Source DB:  PubMed          Journal:  Kardiochir Torakochirurgia Pol        ISSN: 1731-5530


Introduction

Sudden cardiac arrest (SCA) is an important medical, social, and economic problem. It exerts a significant burden on the health care system and its various elements, requiring multifaceted action and financial expenditure [1]. Depending on the location in which it occurs, SCA can be classified as out-of-hospital (OHCA) or in-hospital (IHCA). These separate nosological entities are often associated with different etiology, prevalence, management, and prognosis [1]. Despite the progress made in the field of cardiopulmonary resuscitation (CPR), the prognosis for OHCA remains unfavorable and depends on many demographic and clinical variables as well as on the circumstances of the SCA, its mechanisms, and its reversibility [2]. The extent of action taken to prevent post-resuscitation syndrome is also not without bearing [2]. In view of international reports, the established predictors of CPR success and variables improving SCA prognosis include male sex, a shockable cardiac rhythm, the presence of a witness, prompt CPR, short duration of CPR, restoration of consciousness, and the lack of signs of shock or multiple organ dysfunction syndrome [1, 2]. However, the amount of current national data on the subject is unsatisfactory.

Aim

The study aims to identify the risk factors for prehospital death in patients after OHCA in Bielsko County.

Material and methods

Ambulance dispatch cards used by the Emergency Medical Services (EMS) teams in Bielsko-Biala in 2013 (n = 23 400) were analyzed retrospectively. The study included dispatch cards pertaining to cases of SCA (n = 276). Patients below 18 years of age were excluded from the study (n = 4). Ultimately, 272 dispatch cards were analyzed.

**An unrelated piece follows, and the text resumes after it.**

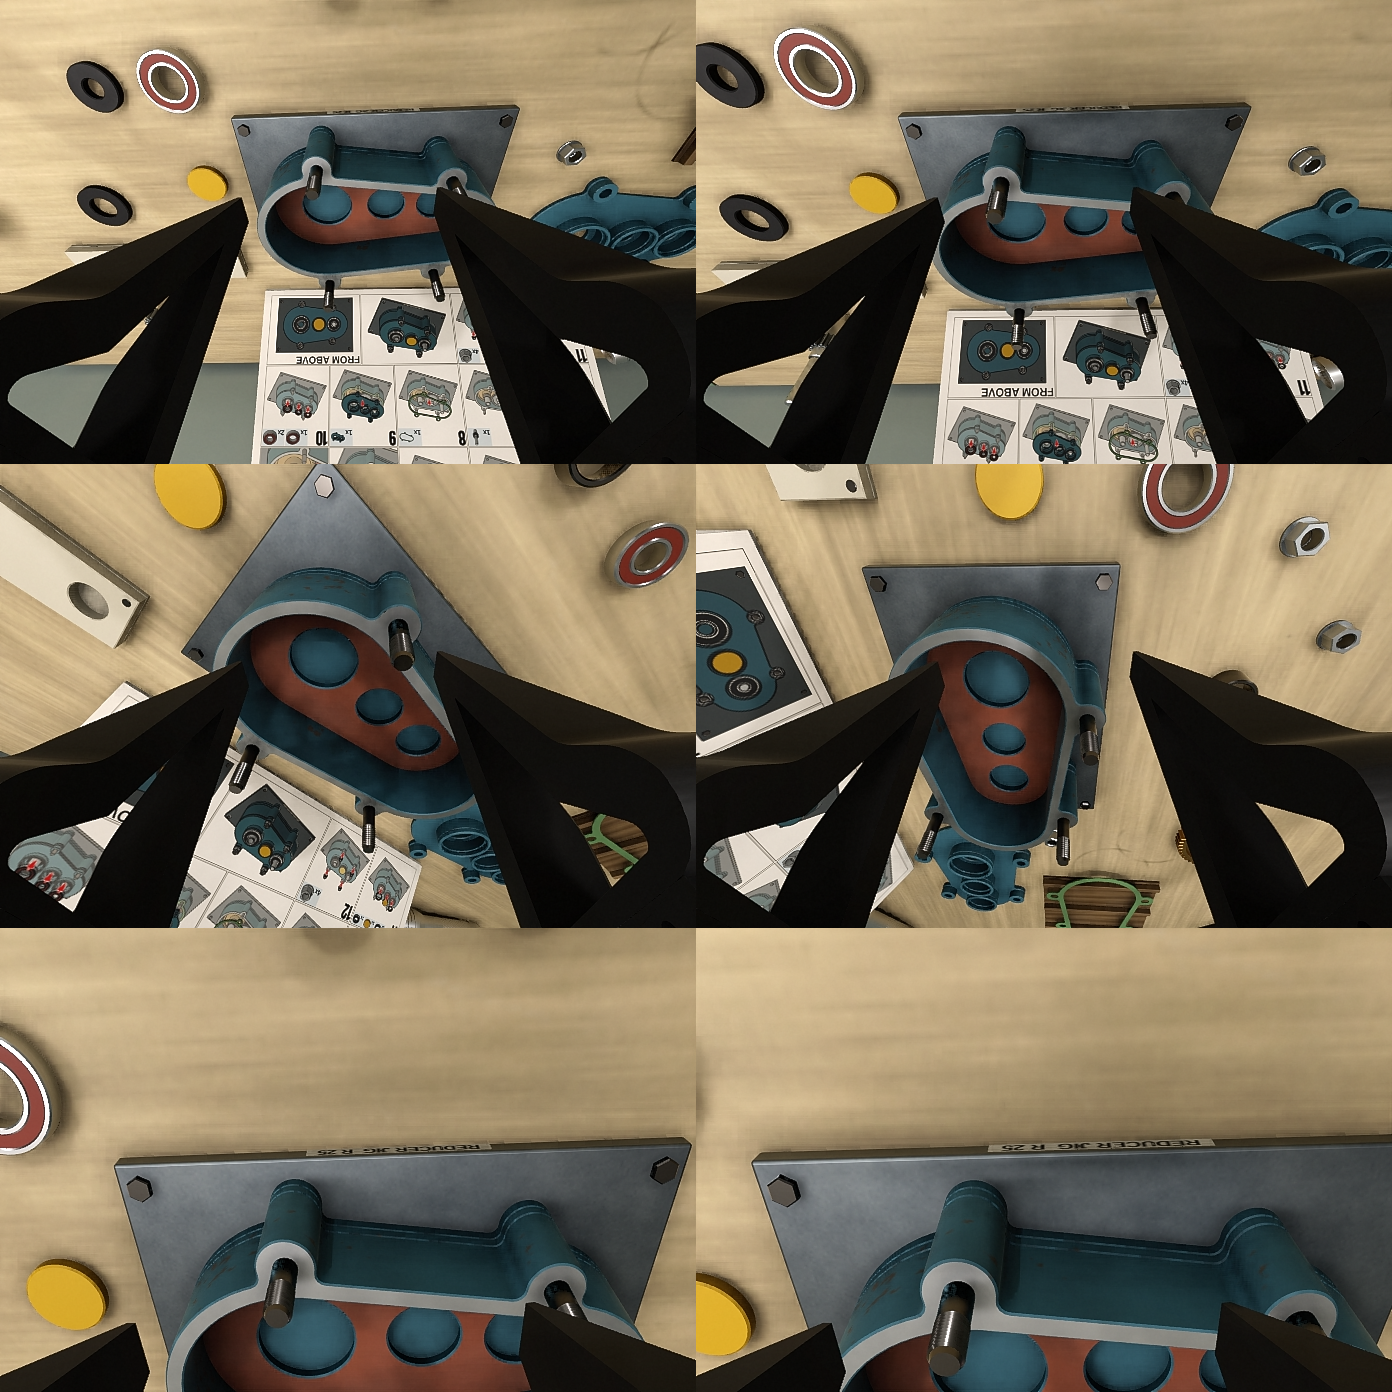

During the analyzed period, the county featured 7 EMS substations serving the city of Bielsko-Biala and the following communes: Bestwina, Buczkowice, Czechowice-Dziedzice, Jasienica, Jaworze, Kozy, Porabka, Szczyrk, Wilamowice, and Wilkowice. The EMS stations maintain 6 specialized and 5 standard ambulances in a state of around-the-clock readiness. The information was gathered based on standard dispatch cards issued to the EMS teams. The potential mortality risk factors included basic demographic characteristics, variables associated with the circumstances, potential cause, and mechanism (the initially diagnosed rhythm) of OHCA, actions taken by witnesses (presence of witnesses at the scene, bystander CPR, the use of an automatic external defibrillator) and by the EMS team (ambulance response time, actions taken at the scene, duration of CPR, result of CPR). The primary endpoint was prehospital death defined as death diagnosed after the EMS team's arrival without CPR or the failure of CPR performed by the EMS team after arriving at the scene.

Statistical analysis

Statistical analysis was conducted based on procedures available in the licensed software MedCalc (v14). Quantitative variables are presented as medians (and interquartile ranges; IQR, 25th–75th percentile). Qualitative variables are presented as absolute values and percentages. Differences in quantitative variables between the groups were examined with parametric (Student's t) or nonparametric (Mann-Whitney U) tests based on the type of variable distribution. The distribution was verified with the Kolmogorov-Smirnov test. A χ2 test or Fisher's exact test was used for qualitative variables. Odds ratios (OR) with 95% confidence intervals (95% CI) were used to assess the relationships between qualitative variables. In order to assess the risk of prehospital mortality, the results of basic analyses were repeated in multivariate analysis, using forward stepwise logistic regression. Variables with p < 0.1 in intergroup comparisons were included. Logistic odds ratios (logOR) and their 95% confidence intervals were estimated. The model's diagnostic accuracy was verified based on the area under the receiver operating characteristic curve (AUROC) and its statistical significance. The ultimately accepted criterion of significance was p < 0.05.

Results

Out of the 272 analyzed calls, in 67 cases (45 men, 22 women), death was pronounced after the arrival of the EMS team, and CPR was not attempted. In the remaining 205 cases, CPR was conducted; it was unsuccessful in 141 individuals (97 men, 44 women). The potential risk factors for death without CPR (i.e., in the group of 67 victims) are presented in Table I. The duration of bystander CPR (p = 0.5) (Fig. 1) and ambulance response time (p = 0.2) (Fig. 2) had no bearing on the results.
Tab. I

Potential risk factors for death with no CPR attempted by the EMS team after arriving at the scene (in 67 vs. 205 victims)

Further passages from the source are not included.